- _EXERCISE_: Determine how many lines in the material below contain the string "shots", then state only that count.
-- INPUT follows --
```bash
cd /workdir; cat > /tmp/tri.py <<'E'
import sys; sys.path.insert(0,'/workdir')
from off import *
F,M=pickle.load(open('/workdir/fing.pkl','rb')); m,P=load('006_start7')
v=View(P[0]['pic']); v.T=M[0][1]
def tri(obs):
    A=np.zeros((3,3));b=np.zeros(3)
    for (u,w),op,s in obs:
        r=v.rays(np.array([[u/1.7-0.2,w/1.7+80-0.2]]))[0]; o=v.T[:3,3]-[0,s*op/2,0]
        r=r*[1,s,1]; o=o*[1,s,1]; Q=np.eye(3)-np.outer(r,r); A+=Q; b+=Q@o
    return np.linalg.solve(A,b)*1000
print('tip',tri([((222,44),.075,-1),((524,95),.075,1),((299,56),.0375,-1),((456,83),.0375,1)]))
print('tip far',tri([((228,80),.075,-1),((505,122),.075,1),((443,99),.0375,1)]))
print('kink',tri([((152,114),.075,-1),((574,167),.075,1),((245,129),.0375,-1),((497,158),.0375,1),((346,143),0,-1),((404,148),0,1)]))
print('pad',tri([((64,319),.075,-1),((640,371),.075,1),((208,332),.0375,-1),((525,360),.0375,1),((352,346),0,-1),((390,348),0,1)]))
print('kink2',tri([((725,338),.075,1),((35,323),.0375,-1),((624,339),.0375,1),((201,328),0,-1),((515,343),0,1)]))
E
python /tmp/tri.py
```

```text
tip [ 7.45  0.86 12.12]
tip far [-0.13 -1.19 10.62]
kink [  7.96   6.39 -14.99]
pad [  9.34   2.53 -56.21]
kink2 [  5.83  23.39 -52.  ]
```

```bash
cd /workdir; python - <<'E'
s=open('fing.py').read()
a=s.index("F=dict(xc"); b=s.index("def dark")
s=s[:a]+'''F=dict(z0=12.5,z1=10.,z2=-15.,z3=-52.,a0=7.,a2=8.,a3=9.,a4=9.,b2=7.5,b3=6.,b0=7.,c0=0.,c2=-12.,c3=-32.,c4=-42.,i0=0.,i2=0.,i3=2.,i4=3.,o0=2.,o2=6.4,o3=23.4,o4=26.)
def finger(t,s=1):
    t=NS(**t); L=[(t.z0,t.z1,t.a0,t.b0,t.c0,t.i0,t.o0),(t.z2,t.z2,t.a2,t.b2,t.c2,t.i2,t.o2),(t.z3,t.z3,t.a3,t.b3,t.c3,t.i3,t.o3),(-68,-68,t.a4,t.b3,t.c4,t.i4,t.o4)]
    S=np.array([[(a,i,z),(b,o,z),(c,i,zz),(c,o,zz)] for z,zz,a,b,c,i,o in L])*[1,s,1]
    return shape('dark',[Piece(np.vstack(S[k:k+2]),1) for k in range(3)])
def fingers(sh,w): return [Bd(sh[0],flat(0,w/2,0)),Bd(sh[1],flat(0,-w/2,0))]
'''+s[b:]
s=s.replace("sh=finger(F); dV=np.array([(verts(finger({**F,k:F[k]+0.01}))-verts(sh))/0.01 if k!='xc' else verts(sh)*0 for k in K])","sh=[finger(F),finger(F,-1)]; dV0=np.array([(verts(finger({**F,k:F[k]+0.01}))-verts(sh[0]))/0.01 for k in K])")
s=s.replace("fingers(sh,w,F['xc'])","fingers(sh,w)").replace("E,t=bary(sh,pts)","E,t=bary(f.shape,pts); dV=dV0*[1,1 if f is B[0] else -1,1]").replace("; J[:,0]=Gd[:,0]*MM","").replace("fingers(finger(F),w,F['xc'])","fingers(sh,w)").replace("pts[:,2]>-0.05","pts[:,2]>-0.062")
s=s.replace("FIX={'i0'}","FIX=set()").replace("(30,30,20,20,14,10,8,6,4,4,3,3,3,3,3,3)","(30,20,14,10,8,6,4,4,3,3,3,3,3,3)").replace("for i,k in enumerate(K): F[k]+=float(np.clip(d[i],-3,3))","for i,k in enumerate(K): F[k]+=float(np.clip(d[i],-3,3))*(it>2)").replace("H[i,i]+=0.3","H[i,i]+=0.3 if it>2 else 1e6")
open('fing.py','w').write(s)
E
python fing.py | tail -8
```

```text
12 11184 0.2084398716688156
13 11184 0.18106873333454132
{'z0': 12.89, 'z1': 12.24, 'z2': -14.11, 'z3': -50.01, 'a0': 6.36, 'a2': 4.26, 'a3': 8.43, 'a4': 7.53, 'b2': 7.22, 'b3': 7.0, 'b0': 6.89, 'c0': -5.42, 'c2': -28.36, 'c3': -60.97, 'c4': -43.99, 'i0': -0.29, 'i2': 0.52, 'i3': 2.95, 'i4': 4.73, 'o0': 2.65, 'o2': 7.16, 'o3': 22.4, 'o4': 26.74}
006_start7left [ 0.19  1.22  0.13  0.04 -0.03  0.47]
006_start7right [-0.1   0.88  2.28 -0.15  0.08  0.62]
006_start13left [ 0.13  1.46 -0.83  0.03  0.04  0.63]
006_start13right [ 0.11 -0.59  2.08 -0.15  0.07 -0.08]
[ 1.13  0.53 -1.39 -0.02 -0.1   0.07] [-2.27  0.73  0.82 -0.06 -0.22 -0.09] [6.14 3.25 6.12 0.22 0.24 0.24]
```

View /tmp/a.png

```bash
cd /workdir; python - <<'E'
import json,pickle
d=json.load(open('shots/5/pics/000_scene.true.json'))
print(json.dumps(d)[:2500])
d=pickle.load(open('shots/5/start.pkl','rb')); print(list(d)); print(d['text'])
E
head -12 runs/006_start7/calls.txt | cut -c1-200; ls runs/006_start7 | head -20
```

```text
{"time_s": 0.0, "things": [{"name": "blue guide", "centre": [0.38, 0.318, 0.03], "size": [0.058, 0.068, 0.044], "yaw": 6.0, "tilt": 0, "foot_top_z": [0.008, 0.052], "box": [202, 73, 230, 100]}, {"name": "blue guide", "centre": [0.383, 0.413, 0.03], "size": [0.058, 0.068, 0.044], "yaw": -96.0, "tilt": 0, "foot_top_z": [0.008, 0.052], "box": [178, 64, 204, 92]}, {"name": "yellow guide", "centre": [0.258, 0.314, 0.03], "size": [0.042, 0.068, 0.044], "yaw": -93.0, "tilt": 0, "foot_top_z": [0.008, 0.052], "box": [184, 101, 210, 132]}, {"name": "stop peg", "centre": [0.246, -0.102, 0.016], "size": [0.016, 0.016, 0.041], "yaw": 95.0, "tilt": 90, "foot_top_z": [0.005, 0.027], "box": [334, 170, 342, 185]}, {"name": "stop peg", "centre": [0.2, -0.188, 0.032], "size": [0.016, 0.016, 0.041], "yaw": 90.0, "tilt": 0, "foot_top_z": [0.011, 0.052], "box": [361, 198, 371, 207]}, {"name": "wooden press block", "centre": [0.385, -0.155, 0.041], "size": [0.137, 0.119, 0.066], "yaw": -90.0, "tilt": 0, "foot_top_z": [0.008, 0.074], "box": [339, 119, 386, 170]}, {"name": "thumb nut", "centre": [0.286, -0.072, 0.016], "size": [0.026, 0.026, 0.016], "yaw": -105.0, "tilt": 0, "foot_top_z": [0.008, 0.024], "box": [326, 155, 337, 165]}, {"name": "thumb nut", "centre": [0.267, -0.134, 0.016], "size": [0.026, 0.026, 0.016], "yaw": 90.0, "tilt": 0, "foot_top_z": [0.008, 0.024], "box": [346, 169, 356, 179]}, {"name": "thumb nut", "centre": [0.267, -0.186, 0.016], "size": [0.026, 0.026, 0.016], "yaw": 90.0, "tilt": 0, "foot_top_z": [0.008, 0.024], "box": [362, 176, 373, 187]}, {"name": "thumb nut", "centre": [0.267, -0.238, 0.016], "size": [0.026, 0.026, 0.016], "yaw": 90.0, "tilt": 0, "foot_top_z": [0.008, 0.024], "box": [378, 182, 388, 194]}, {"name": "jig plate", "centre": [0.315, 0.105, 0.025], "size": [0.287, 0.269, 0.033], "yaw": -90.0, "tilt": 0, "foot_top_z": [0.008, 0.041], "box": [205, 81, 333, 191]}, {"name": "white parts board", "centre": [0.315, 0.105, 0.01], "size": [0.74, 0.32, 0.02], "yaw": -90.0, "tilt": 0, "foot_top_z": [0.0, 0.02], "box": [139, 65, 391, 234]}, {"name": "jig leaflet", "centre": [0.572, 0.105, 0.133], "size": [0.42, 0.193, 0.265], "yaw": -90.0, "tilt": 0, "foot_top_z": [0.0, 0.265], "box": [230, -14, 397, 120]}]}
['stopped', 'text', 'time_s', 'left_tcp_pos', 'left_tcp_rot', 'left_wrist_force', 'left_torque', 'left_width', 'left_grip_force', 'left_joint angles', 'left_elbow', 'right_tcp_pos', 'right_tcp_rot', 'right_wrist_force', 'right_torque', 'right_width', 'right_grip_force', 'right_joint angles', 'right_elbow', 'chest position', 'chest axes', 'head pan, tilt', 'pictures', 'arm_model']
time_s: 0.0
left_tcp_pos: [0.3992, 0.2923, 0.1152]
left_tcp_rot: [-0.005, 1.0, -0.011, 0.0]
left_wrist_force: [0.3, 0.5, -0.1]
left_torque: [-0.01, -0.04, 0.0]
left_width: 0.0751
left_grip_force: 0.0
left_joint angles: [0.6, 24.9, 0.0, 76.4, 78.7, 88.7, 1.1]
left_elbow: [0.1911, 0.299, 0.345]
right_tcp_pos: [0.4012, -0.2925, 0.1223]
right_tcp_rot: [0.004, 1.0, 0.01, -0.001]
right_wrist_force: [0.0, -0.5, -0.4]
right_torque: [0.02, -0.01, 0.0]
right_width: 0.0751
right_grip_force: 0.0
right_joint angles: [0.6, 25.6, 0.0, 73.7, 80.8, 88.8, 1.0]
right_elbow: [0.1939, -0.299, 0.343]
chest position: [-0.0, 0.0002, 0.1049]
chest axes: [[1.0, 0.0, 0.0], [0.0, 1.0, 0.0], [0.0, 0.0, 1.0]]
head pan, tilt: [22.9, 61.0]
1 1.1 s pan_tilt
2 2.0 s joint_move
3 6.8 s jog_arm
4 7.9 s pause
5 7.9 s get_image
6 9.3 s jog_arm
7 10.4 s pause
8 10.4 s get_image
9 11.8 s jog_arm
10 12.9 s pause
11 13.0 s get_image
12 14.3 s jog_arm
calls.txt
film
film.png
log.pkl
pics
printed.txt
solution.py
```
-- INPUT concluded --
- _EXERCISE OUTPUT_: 2